256..319 Yes Breaks: OBJ_READ Sprite fetch
  • (Delay: 1 dot) Sprite evaluation: This continuously resets OAM1ADDR ($2003).
  • (Delay: 1 dot) Sprite 0 hit: During 1st half dots, this enables the sprite_0_on_this_scanline flip-flop so it can store the current output of the sprite_0_on_next_scanline flip-flop.
  • (Delay: 1 dot) Sprite fetch: During 1st half dots, this increments OAM2ADDR (if it's not being otherwise suppressed) if bit 2 of the dot (delayed 0.5 dots) is 0. Because this sprite fetch signal also changes during 1st half dots, this creates asynchronous timing at the start of dot 321, where the signal goes from 1 to 0 while OAM2ADDR is using it to increment. In practice, this reliably causes an extra increment.
  • (Delay: 1 dot) Sprite fetch: This enables a demux that takes the low 3 bits of the dot number (delayed 1 dot) and produces 4 signals that tell the sprite shifters when to load each piece of data. The signals from the demux are latched during 2nd half dots.
  • (Delay: 1 dot) Pattern address register: During 2nd half dots, this selects between background and sprite data for the bits of the pattern address register.

Commentary: The extra OAM2ADDR increment that occurs on dot 321 is critical for software because it provides a wide window during sprite idle where rendering can be safely turned off without setting up the conditions for OAM corruption later on. Games rely on this behavior.

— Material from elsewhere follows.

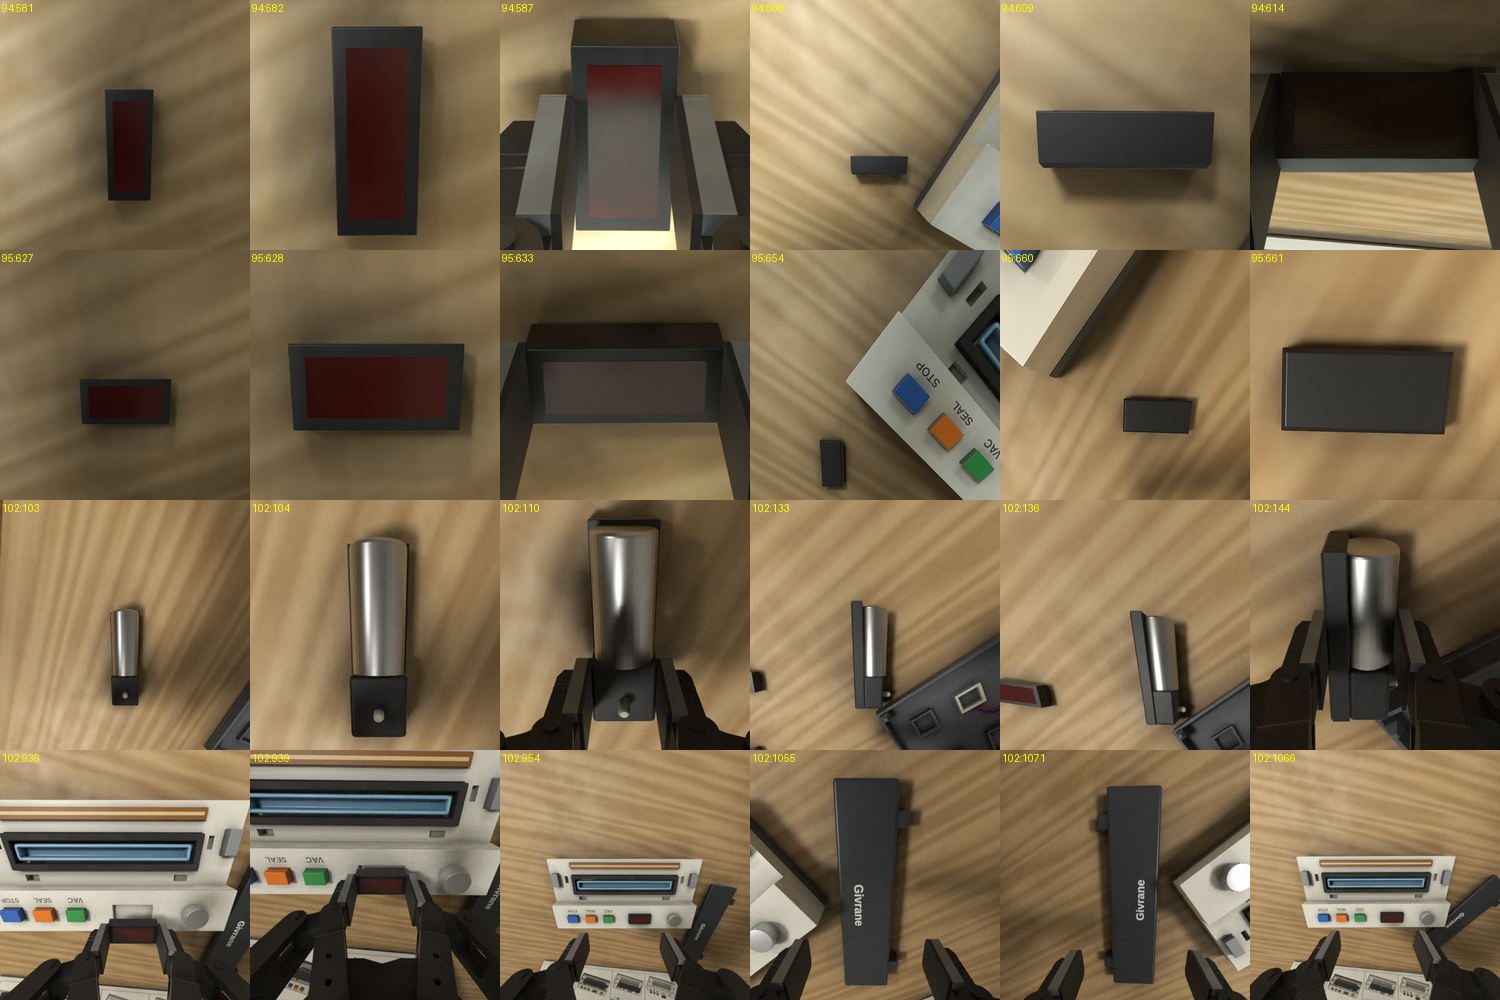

63, 255, 339 Yes Breaks: /EVAL OAM2ADDR reset
  • (Delay: 1.5 dots) OAM2 init / Sprite evaluation / Sprite fetch: During 1st half dots, this clears OAM2ADDR and oam2_overflow.
  • (Delay: 1.5 dots) Sprite evaluation / Sprite fetch: This prevents OAM2ADDR from being able to increment.
65 Yes Breaks: S_EV Sprite 0 detection
  • (Delay: 1 dot) Sprite 0 hit: During 1st half dots, this enables the sprite_0_on_next_scanline flip-flop so it can store the sprite evaluation version of the OAM in-range result.
255 Yes Breaks: E_EV Increment v
  • (Delay: 1 dot) Background rendering: During 2nd half dots, this increments the y component of v.
  • (Delay: 2 dots) Background rendering: During 2nd half dots, this copies the coarse x component of t to v.
339 Yes Breaks: 0_HPOS Start sprite shifter counters
  • (Delay: 2.5 dots) Sprite rendering: This sets an SR latch in each sprite shifter that makes the shifter count instead of output-and-shift pixels. When the counter expires, the latch is cleared.

Commentary: When the last dot of pre-render is skipped, this signal arrives at the sprite shifters one dot too late, so every shifter outputs its first pixel at X=0 and then they start counting on the next dot, outputting the remaining 7 pixels at their usual time.

339 Yes Breaks: /HPLA_5 End of scanline (odd frames)
  • (Delay: 0 dots) Frame end: This signal, along with a scanline 261 (delayed 1 dot) signal, allows an even/odd frame toggle to act as another input to the same end-of-scanline circuit as dot 340.
340 No Breaks: HPLA_23 End of scanline
  • (Delay: 0 dots) Scanline end: This signal increments the scanline counter.
  • (Delay: 0.5 dots) Scanline end / Frame end: This signal clears the dot counter. If the scanline is 261 (delayed 0.5 dots), it also clears the scanline counter.